Le débat sur la régulation des fonds monétaires américains reprend de plus belle
La bataille de la régulation des fonds monétaires américains est relancée. Les professionnels de la gestion mais aussi les trésoriers d’entreprises, qui avaient jusqu’à la semaine dernière pour exprimer leur avis sur les nouvelles mesures d’encadrement proposées par la Securities and Exchange Commission (SEC) en juin dernier, assurent que la réforme pénalisera le secteur financier et le financement des sociétés.
La SEC a déjà adopté une régulation des fonds monétaires en 2010 mais souhaite aller plus loin. Divisé en interne, notamment sur la question des fonds à valeur liquidative constante, le régulateur avait renoncé à légiférer en 2012. Mais sous la pression du Trésor américain, il s’était remis à l’ouvrage.

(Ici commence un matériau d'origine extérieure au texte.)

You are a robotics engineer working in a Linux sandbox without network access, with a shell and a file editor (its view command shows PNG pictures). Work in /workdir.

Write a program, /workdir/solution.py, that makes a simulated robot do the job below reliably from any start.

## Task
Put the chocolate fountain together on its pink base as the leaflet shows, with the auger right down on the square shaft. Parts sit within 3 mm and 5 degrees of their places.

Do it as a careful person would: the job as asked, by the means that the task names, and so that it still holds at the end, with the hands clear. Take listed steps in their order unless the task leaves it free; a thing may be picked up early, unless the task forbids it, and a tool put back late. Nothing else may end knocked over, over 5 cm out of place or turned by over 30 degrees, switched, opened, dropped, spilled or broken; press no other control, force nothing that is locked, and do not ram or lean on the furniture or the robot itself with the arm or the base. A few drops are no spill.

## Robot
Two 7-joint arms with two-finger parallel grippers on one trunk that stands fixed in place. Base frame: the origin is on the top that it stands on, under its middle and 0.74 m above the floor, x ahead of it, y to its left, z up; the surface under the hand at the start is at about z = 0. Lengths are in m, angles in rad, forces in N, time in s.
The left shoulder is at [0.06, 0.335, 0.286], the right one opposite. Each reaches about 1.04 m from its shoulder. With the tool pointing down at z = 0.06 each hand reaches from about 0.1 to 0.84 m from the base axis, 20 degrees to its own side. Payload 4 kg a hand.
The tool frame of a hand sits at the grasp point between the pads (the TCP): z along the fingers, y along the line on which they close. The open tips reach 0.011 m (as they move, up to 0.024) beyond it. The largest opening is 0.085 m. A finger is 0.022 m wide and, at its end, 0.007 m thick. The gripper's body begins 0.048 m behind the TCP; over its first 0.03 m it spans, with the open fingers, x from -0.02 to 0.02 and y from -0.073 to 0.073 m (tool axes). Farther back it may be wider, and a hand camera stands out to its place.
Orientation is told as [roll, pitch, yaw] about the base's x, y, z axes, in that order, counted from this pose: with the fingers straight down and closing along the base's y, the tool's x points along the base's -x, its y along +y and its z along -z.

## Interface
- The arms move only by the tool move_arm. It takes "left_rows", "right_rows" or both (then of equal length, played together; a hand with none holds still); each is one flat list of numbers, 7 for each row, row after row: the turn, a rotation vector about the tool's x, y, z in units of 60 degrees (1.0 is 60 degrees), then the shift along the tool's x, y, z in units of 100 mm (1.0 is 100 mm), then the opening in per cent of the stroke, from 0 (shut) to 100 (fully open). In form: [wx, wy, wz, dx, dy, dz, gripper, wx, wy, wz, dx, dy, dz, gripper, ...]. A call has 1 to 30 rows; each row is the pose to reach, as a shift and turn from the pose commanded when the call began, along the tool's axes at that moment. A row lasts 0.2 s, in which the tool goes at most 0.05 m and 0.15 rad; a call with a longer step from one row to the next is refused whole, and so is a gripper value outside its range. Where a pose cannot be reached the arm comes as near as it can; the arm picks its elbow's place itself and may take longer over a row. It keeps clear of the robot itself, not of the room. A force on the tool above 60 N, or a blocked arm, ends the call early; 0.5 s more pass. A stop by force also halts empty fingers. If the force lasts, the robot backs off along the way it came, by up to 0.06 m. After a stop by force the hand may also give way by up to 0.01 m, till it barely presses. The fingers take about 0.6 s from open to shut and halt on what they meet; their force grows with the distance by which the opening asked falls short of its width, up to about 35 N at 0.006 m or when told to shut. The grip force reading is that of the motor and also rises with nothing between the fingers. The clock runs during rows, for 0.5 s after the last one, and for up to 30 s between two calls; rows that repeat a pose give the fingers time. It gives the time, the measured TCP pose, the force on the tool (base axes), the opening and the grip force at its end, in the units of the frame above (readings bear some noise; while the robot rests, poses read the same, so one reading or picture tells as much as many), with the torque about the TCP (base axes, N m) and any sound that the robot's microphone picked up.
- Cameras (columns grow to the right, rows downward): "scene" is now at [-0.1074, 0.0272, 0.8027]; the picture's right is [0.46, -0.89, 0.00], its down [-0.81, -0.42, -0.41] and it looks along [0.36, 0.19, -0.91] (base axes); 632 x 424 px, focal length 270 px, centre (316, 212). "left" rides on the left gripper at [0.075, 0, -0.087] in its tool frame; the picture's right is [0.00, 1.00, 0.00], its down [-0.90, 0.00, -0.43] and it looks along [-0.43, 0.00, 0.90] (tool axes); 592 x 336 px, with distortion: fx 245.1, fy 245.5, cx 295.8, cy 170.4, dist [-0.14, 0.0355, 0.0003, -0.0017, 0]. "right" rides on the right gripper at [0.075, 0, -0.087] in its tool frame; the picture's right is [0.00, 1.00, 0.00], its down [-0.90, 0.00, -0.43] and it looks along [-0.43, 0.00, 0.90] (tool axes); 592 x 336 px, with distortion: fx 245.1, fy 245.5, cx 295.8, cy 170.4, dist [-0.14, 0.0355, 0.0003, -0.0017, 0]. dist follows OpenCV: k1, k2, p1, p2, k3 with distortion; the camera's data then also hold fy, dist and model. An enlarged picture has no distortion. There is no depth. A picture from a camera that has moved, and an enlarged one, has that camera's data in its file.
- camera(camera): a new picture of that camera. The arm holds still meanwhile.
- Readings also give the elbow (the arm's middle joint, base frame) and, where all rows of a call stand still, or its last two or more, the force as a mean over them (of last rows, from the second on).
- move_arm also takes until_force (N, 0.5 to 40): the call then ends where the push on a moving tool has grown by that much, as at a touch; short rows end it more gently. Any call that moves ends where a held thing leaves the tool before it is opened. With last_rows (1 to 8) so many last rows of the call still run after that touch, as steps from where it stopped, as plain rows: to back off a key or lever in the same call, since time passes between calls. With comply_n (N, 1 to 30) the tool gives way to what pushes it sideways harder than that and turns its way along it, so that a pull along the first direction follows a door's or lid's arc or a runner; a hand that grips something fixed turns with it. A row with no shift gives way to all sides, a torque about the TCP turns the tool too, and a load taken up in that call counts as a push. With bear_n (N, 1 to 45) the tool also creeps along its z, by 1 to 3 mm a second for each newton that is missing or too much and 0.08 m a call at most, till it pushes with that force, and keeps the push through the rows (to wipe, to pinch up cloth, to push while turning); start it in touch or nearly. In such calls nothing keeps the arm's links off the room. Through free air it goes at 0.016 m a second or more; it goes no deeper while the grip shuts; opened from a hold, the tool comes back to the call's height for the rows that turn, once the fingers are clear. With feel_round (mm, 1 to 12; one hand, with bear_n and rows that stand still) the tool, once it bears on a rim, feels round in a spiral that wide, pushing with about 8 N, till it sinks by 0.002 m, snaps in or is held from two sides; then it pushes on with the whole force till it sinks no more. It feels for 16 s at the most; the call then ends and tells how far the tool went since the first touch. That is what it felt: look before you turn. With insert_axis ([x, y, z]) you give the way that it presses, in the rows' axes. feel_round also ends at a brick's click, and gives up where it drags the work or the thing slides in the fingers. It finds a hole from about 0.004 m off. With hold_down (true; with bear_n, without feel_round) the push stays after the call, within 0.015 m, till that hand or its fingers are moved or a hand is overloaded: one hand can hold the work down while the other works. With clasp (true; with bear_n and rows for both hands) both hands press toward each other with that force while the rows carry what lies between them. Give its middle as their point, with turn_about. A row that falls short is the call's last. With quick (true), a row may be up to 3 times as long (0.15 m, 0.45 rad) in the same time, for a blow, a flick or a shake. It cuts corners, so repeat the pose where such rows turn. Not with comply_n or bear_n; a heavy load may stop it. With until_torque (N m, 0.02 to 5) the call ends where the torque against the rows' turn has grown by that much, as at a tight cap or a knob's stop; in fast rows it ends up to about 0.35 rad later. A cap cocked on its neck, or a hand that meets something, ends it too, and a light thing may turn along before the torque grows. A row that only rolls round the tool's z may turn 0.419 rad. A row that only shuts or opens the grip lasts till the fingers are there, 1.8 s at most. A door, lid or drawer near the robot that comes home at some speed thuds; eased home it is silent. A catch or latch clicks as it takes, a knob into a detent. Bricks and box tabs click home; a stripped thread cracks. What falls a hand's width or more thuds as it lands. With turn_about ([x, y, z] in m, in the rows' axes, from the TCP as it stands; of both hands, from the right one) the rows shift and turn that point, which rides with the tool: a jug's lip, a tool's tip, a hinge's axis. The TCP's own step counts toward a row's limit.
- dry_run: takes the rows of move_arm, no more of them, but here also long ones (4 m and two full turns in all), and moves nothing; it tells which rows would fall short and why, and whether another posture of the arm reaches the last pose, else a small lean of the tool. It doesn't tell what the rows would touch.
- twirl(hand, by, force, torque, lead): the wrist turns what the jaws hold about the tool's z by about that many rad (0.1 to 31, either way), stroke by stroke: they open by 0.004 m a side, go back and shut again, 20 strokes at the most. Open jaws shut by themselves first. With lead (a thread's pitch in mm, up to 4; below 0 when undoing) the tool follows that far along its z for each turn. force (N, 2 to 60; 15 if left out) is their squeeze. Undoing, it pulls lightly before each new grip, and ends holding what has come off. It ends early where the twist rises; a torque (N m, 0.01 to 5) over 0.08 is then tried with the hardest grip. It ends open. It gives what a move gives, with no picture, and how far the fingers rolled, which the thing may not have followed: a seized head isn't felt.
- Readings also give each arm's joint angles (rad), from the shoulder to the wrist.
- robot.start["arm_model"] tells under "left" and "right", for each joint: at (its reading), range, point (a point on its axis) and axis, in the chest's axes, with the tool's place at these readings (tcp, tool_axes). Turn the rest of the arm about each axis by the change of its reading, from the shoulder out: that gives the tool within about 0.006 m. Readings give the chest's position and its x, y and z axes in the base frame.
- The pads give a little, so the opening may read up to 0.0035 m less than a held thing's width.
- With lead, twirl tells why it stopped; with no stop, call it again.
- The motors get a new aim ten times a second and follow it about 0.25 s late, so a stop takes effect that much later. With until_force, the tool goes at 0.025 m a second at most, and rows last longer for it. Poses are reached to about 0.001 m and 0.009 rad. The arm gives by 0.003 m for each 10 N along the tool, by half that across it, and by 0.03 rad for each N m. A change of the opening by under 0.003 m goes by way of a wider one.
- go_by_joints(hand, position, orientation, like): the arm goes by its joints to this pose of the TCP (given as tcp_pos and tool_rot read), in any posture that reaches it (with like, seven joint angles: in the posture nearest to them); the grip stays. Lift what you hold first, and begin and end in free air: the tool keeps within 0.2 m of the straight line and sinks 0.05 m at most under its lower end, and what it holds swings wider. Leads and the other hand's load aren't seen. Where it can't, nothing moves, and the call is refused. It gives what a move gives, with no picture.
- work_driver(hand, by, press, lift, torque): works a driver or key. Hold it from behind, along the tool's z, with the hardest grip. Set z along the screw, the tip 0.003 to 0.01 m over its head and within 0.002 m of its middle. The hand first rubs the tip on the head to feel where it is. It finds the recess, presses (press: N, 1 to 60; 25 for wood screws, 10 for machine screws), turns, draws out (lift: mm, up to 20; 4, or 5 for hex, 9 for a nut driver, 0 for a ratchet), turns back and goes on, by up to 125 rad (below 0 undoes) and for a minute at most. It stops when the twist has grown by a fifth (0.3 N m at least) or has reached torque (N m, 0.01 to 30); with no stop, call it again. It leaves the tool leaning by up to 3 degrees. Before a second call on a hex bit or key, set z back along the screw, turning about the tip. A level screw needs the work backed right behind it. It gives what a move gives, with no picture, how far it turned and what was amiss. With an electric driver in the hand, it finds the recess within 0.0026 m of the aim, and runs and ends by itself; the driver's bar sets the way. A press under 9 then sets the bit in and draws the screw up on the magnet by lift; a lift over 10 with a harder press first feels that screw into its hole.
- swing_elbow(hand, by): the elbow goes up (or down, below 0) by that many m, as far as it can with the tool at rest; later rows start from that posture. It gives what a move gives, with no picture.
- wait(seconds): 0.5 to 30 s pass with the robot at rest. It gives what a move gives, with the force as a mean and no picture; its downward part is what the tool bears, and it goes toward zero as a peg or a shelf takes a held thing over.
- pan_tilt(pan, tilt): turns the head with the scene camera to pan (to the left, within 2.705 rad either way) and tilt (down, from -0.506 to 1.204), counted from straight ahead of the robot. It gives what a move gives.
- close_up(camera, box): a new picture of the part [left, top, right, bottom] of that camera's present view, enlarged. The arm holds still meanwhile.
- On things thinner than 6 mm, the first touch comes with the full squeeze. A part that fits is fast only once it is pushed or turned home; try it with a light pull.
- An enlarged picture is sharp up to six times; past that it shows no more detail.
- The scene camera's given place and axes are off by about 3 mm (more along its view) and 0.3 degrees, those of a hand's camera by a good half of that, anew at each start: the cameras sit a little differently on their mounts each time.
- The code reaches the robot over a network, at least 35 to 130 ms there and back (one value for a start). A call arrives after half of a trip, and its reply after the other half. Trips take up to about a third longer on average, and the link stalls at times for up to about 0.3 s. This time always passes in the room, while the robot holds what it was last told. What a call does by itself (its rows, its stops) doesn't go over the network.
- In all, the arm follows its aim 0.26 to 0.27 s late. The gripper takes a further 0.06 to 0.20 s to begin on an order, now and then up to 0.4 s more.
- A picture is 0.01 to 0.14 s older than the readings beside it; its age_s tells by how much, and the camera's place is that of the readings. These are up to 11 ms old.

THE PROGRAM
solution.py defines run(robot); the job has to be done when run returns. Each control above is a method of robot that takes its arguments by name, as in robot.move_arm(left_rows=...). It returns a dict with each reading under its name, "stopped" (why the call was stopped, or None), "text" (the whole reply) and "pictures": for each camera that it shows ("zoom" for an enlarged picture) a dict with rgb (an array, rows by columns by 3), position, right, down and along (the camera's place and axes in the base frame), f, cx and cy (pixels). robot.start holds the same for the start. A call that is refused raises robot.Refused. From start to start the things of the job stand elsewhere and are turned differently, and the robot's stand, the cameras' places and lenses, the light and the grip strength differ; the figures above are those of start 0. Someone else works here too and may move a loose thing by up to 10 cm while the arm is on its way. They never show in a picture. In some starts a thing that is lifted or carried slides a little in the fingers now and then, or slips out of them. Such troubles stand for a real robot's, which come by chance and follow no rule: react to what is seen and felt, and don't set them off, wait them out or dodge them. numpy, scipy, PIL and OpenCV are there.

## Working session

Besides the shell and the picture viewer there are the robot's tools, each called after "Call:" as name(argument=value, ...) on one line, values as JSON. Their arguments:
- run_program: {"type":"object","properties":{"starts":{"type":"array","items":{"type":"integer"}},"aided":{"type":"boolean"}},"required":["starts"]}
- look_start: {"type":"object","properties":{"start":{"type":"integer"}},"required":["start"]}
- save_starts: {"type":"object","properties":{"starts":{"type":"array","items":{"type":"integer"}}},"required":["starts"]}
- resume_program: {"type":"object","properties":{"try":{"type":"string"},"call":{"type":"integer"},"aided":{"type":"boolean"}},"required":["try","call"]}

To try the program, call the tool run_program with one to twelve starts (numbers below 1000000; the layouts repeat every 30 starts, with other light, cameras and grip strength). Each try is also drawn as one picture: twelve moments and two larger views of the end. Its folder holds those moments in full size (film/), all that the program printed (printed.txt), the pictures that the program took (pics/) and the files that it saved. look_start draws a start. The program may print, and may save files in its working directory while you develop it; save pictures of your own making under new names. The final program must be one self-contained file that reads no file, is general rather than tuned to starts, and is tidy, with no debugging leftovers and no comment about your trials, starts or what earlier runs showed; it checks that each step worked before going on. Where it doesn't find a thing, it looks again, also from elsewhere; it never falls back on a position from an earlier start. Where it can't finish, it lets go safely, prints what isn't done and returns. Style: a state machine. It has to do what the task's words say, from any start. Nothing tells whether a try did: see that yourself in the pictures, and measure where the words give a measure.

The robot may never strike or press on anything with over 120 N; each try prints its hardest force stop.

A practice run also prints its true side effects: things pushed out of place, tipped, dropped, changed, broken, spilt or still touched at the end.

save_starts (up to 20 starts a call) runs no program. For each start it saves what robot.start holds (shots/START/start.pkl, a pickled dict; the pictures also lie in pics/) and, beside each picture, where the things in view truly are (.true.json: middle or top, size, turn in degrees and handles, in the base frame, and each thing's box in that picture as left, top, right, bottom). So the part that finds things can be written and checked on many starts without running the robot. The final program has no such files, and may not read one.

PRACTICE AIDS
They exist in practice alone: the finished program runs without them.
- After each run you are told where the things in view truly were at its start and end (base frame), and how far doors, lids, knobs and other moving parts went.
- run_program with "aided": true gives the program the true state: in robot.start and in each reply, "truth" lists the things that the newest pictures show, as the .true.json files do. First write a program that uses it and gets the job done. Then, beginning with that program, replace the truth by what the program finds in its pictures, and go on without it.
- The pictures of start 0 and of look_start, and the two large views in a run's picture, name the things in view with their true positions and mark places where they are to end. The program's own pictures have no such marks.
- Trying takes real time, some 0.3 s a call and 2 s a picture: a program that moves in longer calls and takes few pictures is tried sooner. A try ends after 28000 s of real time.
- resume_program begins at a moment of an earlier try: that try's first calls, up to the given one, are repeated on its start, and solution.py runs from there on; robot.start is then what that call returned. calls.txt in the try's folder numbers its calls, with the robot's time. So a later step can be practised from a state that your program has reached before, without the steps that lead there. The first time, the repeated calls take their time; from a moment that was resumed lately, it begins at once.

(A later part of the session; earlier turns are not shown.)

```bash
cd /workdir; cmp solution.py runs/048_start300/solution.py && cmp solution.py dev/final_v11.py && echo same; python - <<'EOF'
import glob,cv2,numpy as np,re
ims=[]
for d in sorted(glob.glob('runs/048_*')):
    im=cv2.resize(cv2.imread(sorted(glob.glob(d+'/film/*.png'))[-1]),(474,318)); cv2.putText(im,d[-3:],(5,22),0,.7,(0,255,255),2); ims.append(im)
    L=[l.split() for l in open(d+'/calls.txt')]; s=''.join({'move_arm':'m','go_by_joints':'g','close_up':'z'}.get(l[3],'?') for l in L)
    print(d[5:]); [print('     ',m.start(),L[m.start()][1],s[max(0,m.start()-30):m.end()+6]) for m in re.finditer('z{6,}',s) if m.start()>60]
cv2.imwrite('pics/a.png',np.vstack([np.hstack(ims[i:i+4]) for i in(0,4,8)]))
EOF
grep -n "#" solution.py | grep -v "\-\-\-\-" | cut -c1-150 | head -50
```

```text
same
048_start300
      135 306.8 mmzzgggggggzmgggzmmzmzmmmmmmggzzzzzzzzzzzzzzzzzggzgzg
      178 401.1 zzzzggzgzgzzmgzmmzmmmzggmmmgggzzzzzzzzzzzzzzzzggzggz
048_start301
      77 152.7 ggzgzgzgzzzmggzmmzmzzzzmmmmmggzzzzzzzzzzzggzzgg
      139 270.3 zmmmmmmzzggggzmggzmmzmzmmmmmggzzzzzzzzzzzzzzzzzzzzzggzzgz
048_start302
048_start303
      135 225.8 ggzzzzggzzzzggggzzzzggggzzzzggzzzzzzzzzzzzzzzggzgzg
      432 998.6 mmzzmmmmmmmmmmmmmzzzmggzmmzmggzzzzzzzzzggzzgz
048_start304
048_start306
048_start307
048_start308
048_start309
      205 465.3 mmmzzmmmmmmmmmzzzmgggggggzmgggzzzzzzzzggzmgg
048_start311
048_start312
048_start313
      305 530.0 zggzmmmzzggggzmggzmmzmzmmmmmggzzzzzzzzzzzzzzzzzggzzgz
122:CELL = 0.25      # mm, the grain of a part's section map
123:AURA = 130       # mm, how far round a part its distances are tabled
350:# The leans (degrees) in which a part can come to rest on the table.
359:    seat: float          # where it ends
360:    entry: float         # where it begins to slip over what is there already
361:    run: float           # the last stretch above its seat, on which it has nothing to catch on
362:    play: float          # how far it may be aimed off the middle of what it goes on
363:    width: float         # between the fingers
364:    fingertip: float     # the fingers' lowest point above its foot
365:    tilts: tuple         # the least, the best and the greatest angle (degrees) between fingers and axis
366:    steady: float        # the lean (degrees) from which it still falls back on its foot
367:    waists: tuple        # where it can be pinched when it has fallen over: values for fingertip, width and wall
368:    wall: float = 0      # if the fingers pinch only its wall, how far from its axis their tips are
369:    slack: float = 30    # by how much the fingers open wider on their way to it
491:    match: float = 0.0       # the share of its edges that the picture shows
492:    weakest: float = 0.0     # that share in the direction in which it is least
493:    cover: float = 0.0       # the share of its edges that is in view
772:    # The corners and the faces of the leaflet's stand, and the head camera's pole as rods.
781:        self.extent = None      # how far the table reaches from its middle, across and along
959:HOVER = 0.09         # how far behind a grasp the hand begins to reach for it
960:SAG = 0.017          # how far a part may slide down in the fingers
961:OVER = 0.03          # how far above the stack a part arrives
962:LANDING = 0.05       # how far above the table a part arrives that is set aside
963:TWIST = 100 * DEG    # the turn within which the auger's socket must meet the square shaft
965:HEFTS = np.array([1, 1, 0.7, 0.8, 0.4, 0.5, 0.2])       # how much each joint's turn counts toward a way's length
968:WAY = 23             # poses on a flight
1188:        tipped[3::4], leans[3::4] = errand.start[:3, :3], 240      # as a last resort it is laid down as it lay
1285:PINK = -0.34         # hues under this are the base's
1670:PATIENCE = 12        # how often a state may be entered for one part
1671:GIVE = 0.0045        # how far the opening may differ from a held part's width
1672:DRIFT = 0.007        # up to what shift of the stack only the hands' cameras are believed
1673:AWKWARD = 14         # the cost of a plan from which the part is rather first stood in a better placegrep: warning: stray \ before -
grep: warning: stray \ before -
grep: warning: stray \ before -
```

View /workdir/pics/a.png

En juin dernier, la SEC a finalement proposé que les fonds institutionnels passent d’une valeur liquidative constante à une valeur liquidative variable et/ou mettent en place des freins et des barrières au rachat (notamment via des commissions). Les fonds investis en titres d’Etats ou destinés aux particuliers seraient exemptés. L’idée est d’éviter les phénomènes de «run» alors que les difficultés du Primary Reserve Fund survenues dans la foulée de la faillite de Lehman Brothers avaient déclenché la panique sur les marchés monétaires.
«Un impact clairement prévisible de la proposition sur la valeur liquidative constante est que cela réduira le financement du secteur privé par les marchés», écrit le lobby de la gestion américaine, l’Investment Company Institute. Et d’ajouter que «cela risque de déclencher des retraits de fonds de centaines de milliards de dollars des fonds monétaires prime, vers d’autres produits».
Les financiers peuvent compter sur le soutien de trésoriers. «Nous pensons qu’éliminer la principale caractéristique des fonds monétaires – la valeur liquidative constante – leur fera perdre leur utilité», écrit celui de Boeing à la SEC. Selon lui, si la valeur constante disparaissait, l’entreprise, qui a 3 milliards de dollars investis dans les fonds monétaires, se tournerait vers les fonds de titres d’Etats exemptés.
Aux yeux de l’ancienne patronne de la Federal Deposit Insurance Corporation (FDIC), Sheila Bair, la réforme de la SEC ne va, au contraire, pas assez loin: «laisser perdurer la valeur liquidative constante [pour certains fonds], laisse les investisseurs et les marchés, sans protection», écrit-elle à la SEC.